1.  NETWORK RAIL RAILWAY SAFETY CASE

  The Railway Safety Case is assessed and approved by HSE who are also responsible for enforcing its compliance through local and national inspectors. The Railway Safety Case Regulations dictate that each Railway Safety Case is subject to a review every three years (known as the triennial review). This requires each Safety Case holder to undertake a fundamental review of their Safety Case and propose enhancements to reflect changes to risk, enhancements to risk control measures and general improvements. The changes are then reviewed and approved by HSE.

  In addition to the above, Safety Case holders are required to operate an internal change control procedure to ensure any significant changes (such as organisation, risk control, scope), are reviewed and validated before implementation. Significant or material changes also need to be approved by HSE before implemented.

2.  NETWORK RAIL SAFETY DIRECTORATE BUDGET

  The basic day to day operating budget for Network Rail's Safety Department in 2003-04 is £59 million. However, this must be put in the context that a large proportion of the company's total resource is devoted to delivering a safe and efficient railway.

  The breakdown is as follows:

                —  Headquarters £15.5 million          —  Regions & Railway Estates £3.0 million          —  HMRI1 £4.4 million          —  British Transport Police1 £36.5 million £59.4 million

Note  1  Network Rail is required to fund a significant element of the total HMRI and British Transport Police operational costs.

  In addition, Network Rail has a Company Safety and Environmental Plan which sets out objectives and actions to improve health, safety and environment, performance. The 2003-04 Plan, has £82.7 million of capital funding which includes £39 million to complete installation of TPWS. Other main expenditure is on Level Crossing enhancement, Cat A SPAD mitigation, installation of Automatic Track Warning Systems, treatment for contaminated land, pollution prevention work at depots and fire safety controls.

3.  TRAIN PROTECTION WARNING SYSTEM (TPWS)

  In our evidence, we highlighted the additional cost of TPWS caused by the unjustified level of fitment specified in the Railway Safety Regulations 1999.

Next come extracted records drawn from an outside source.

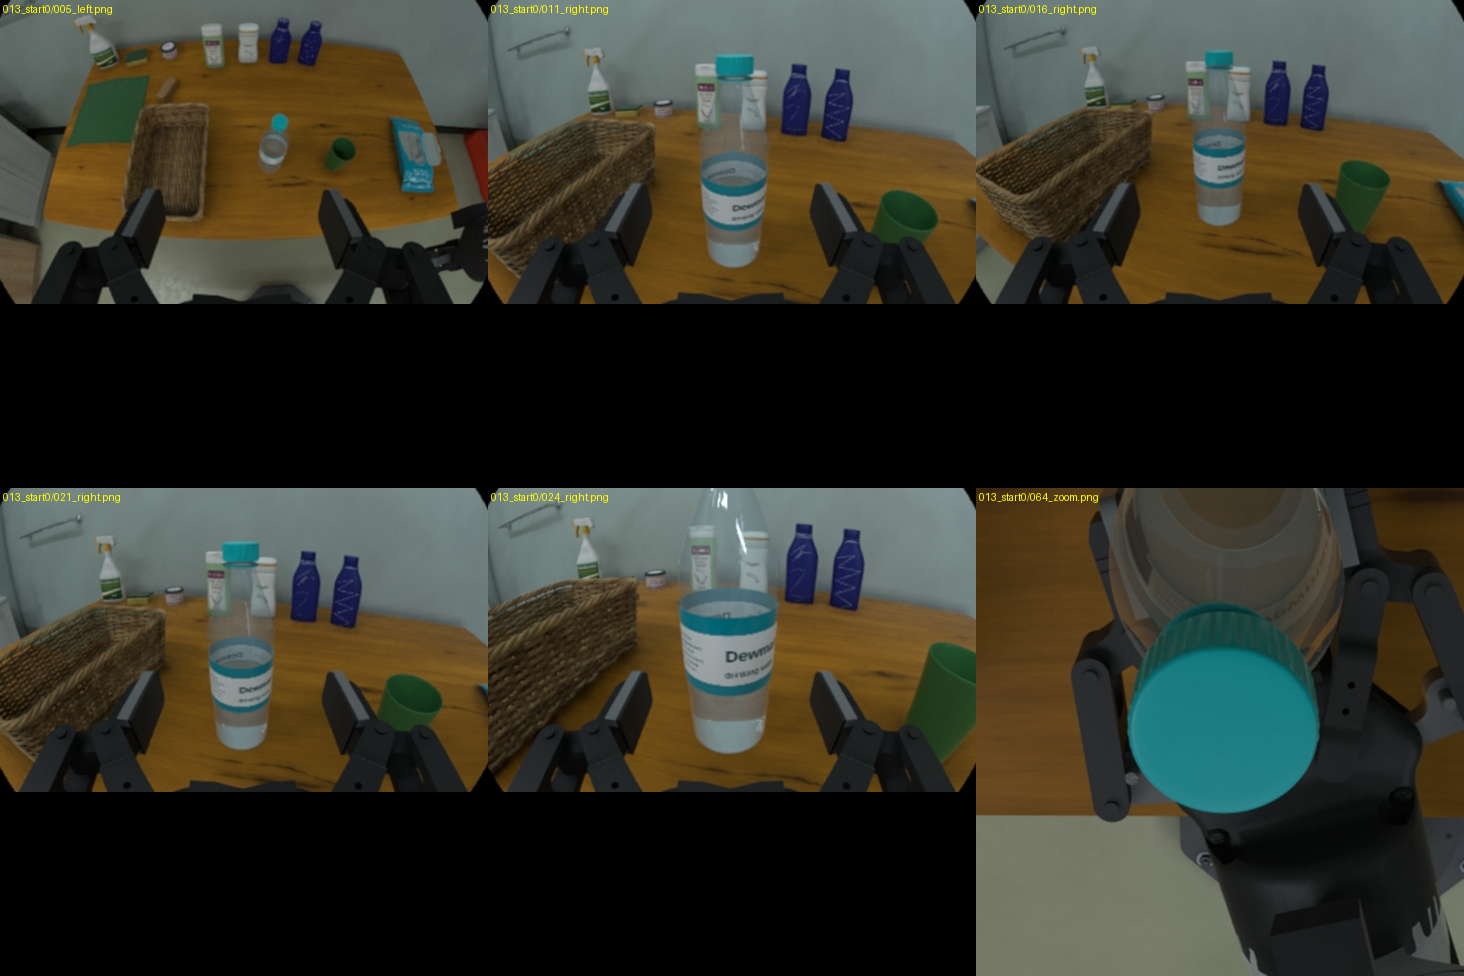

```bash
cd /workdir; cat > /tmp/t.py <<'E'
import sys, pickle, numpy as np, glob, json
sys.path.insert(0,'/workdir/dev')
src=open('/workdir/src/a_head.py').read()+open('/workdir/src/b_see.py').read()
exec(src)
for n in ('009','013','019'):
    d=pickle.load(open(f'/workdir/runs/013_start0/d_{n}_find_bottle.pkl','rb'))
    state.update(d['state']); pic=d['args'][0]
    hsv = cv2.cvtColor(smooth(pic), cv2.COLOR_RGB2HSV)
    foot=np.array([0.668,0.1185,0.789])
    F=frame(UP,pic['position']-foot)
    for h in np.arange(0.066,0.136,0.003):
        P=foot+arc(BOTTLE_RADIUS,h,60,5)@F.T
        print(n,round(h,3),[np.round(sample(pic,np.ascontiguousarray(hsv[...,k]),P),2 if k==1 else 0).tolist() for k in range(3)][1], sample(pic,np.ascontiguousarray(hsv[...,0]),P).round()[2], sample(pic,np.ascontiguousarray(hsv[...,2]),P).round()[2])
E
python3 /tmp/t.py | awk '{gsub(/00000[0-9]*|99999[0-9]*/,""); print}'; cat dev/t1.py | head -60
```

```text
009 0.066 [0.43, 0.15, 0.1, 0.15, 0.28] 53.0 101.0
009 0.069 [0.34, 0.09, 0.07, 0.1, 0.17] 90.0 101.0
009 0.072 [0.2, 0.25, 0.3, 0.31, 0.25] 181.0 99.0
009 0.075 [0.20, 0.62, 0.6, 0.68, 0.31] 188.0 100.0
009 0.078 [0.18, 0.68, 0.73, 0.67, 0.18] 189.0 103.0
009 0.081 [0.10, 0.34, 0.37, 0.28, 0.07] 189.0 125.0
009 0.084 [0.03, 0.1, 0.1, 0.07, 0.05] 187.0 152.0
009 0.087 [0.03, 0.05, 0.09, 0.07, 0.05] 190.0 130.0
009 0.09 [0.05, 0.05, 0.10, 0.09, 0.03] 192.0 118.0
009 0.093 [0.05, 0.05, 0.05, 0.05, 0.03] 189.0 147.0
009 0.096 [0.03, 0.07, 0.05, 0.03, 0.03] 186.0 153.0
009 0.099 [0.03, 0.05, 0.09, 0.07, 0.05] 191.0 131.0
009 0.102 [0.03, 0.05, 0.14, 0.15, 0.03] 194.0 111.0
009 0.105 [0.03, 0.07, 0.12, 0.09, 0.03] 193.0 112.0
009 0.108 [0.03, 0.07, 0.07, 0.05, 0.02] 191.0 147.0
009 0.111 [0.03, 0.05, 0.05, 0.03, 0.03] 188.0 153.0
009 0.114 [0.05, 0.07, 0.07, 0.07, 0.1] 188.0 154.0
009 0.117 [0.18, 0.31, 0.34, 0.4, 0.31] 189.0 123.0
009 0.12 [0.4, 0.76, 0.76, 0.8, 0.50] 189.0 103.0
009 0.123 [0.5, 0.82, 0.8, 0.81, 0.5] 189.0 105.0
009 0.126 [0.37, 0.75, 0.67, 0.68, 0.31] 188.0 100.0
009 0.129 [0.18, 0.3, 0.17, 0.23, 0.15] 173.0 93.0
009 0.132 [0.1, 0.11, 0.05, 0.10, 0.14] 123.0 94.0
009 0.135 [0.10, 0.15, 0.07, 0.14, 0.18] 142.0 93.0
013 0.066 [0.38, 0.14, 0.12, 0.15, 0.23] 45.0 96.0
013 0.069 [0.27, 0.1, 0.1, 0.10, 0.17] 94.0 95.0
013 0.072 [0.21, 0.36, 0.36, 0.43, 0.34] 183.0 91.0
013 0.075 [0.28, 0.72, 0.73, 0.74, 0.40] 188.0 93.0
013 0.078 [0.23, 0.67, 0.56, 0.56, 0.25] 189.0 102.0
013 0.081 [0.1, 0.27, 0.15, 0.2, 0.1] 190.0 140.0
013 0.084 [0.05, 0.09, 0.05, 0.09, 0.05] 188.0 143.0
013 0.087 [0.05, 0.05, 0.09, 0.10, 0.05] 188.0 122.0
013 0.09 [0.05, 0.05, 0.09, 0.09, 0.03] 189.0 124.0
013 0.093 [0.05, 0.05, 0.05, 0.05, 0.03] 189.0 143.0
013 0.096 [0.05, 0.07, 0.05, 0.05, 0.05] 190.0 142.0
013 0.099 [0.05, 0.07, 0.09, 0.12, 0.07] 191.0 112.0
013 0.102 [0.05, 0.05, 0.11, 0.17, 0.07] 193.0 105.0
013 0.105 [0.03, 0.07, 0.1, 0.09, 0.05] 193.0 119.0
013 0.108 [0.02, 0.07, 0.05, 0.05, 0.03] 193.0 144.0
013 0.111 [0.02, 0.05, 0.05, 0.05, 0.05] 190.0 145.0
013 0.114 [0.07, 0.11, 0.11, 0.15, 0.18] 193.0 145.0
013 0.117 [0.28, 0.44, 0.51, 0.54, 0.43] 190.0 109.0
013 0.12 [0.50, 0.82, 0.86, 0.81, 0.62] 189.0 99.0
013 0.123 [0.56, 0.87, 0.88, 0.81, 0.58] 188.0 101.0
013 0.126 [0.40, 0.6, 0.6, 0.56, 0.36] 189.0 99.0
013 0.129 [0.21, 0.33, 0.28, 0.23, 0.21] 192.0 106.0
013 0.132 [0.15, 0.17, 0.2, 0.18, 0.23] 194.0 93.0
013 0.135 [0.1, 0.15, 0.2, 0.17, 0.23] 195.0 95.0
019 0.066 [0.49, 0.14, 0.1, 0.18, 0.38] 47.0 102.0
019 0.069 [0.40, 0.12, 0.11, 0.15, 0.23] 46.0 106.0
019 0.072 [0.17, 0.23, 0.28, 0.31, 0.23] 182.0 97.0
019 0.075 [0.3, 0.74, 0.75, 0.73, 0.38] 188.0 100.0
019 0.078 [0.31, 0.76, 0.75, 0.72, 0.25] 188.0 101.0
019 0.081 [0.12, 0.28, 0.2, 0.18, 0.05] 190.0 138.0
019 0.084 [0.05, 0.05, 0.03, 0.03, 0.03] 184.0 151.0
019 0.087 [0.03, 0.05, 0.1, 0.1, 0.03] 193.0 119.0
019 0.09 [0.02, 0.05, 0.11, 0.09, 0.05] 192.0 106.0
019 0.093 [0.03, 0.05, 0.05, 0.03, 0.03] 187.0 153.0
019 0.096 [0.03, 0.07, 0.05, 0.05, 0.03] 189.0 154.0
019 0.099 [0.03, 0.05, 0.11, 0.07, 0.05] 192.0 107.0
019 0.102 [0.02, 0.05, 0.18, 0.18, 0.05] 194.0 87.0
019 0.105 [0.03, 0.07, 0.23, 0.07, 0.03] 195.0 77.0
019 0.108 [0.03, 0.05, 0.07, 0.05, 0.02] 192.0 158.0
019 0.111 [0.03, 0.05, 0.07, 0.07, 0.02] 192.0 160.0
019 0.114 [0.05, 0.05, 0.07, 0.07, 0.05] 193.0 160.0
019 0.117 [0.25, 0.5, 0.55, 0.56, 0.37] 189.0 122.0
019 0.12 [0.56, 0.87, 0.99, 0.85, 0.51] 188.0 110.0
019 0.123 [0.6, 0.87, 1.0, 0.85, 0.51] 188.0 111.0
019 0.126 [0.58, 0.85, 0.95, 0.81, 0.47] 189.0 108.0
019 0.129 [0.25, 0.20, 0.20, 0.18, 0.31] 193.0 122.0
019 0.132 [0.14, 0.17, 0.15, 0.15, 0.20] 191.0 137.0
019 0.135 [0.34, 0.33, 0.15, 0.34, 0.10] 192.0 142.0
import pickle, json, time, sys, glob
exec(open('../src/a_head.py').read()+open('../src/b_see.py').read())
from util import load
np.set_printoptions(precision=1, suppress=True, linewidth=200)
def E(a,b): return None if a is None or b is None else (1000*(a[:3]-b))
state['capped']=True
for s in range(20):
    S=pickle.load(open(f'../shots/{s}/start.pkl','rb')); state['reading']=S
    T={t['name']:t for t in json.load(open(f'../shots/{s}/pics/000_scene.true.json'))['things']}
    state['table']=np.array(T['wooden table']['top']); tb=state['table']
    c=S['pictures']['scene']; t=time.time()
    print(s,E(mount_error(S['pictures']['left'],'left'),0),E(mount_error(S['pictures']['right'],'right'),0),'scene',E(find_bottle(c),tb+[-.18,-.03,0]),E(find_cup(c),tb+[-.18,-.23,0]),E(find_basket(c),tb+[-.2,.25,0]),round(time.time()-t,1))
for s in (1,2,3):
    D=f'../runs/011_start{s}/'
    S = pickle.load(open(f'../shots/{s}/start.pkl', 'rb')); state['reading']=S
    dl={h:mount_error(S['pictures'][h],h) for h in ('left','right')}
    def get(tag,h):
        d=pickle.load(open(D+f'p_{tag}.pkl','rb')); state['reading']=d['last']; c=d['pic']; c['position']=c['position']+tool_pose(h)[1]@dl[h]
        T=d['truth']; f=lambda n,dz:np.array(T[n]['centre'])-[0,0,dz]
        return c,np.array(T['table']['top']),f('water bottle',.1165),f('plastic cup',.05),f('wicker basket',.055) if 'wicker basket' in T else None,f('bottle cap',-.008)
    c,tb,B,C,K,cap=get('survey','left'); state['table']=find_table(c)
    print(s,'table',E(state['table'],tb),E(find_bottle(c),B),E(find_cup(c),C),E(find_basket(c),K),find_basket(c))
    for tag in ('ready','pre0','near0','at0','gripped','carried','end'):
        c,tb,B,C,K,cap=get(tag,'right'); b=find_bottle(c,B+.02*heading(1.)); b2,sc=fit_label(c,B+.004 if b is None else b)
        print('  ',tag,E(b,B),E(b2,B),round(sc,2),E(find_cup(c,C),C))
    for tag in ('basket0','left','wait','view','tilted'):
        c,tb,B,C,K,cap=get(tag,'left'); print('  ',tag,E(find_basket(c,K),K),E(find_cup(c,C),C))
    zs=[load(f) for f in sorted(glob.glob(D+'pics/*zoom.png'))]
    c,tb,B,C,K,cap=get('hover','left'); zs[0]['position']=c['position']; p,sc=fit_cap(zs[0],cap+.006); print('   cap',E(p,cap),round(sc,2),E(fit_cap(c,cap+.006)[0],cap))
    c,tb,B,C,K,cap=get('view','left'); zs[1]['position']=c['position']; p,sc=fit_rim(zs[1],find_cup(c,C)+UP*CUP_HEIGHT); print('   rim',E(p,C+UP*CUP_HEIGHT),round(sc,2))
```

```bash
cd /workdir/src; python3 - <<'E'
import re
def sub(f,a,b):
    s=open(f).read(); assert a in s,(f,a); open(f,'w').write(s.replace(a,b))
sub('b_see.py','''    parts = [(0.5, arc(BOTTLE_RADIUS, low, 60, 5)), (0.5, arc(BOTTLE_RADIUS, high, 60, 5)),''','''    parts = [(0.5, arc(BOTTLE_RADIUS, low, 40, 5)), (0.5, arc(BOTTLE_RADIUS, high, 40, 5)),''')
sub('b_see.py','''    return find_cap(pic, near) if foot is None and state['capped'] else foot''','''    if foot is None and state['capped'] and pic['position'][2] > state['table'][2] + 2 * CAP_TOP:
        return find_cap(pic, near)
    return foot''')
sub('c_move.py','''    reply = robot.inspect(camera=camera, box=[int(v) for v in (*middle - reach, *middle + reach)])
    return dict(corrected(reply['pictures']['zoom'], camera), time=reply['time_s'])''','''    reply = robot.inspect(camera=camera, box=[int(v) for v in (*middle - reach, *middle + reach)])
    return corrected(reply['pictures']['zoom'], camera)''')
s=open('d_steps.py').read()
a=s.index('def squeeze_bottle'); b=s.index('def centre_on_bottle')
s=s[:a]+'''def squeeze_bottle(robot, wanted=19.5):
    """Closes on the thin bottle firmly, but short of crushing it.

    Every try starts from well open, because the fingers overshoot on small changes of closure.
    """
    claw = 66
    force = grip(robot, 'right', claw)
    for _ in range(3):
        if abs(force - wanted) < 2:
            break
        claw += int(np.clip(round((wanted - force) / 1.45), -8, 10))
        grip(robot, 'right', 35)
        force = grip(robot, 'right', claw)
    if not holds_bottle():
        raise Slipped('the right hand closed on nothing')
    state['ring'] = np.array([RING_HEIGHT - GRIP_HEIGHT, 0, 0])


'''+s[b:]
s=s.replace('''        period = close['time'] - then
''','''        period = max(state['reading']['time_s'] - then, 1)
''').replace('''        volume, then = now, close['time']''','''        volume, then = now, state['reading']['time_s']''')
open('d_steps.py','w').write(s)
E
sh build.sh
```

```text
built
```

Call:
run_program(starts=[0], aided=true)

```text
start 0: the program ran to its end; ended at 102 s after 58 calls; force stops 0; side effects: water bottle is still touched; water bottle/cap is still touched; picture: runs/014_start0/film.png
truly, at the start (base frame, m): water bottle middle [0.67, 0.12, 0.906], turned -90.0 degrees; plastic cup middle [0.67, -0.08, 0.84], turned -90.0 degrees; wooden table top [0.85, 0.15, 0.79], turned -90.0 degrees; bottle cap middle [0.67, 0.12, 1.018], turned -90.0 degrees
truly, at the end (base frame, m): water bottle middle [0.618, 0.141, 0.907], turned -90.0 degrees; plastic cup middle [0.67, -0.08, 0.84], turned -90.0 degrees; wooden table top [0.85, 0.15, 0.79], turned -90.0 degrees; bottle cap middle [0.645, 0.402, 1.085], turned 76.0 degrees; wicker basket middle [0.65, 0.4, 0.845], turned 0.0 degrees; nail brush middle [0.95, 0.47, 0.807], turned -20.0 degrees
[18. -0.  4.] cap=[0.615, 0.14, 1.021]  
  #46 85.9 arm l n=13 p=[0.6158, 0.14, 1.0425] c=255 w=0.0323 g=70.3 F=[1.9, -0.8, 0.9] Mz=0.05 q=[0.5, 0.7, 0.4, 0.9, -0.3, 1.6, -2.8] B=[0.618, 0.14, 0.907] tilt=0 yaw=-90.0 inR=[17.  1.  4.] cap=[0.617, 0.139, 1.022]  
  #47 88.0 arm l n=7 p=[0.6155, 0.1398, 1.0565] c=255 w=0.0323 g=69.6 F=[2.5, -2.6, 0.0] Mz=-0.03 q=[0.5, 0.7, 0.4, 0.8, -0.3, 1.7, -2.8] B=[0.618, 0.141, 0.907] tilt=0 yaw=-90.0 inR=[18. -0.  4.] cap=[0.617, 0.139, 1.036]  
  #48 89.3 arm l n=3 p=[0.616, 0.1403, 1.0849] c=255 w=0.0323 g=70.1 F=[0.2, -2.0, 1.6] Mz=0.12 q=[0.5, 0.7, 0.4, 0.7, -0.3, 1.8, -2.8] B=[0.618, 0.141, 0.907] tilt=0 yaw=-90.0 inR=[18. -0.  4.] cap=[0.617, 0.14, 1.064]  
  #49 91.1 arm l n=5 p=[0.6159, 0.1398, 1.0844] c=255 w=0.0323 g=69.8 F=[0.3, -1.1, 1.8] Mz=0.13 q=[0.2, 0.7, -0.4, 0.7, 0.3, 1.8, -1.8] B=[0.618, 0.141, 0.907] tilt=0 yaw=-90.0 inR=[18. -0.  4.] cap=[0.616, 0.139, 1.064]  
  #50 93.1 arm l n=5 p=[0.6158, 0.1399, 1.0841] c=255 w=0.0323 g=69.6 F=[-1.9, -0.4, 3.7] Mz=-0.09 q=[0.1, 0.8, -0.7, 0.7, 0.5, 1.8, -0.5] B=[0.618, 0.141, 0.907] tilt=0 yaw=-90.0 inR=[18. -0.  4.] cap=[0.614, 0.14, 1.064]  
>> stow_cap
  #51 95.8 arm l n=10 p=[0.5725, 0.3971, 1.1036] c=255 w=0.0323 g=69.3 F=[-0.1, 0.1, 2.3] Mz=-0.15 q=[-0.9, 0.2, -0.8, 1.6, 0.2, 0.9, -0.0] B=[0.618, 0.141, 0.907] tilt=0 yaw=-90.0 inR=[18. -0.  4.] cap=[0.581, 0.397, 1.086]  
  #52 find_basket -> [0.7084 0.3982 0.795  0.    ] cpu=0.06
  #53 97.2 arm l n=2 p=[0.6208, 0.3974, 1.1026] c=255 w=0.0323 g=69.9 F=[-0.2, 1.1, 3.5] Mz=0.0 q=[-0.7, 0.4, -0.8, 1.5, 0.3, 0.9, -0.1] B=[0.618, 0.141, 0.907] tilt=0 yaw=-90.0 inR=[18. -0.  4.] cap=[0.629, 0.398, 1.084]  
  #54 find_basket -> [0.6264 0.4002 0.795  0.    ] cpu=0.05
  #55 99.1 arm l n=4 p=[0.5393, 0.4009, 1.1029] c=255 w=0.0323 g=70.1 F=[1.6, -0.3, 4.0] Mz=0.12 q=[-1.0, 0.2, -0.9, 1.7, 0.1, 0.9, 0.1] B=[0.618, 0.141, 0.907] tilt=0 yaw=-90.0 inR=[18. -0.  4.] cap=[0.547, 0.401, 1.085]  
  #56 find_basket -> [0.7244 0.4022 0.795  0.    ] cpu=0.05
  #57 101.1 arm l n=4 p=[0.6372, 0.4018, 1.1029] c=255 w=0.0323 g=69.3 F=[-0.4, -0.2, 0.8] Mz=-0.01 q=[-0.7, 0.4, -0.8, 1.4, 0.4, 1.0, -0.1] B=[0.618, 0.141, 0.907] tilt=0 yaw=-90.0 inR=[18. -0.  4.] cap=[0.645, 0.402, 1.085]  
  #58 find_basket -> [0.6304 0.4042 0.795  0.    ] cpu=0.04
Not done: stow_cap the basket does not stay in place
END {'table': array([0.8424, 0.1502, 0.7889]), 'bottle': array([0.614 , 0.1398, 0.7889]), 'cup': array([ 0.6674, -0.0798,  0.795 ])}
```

  This evidence is supported as follows:

    (a)  In February 1998 Railtrack formally issued a discussion document to the industry proposing a rationale for TPWS signal fitment that would satisfy ALARP. In outline terms this proposed fitment of approximately 4,000 signals on the basis of risk. It was envisaged that this would save 2.4 equivalent fatalities per annum over a 25 year period, at a cost in current money of approximately £190 million (signals and train cabs).

    (b)  In May 1998, the HSC issued a Consultation Document on Proposals for Regulations to mandate fitment of TPWS at all convergent junction signals amounting to close to 50% of signals on the Railtrack network and added fitment of buffer stops, permanent and temporary speed restrictions as well as options to replace MK1 Rolling Stock. This was accompanied by a Cost Benefit Analysis. A copy of the HSC Cost Benefit Analysis is tabled as Appendix A.

    (c)  In August 1998, Railtrack presented a fully detailed response to the HSC Discussion Document. In essence Railtrack's position was that the HSC Recommendations, did not represent an optimum solution and that the HSC Cost Benefit Analysis underestimated the costs and overstated the risks.

        A copy of the Railtrack response is tabled as Appendix B. Specifically quoted from the Railtrack response is the concluding statement on Page 10.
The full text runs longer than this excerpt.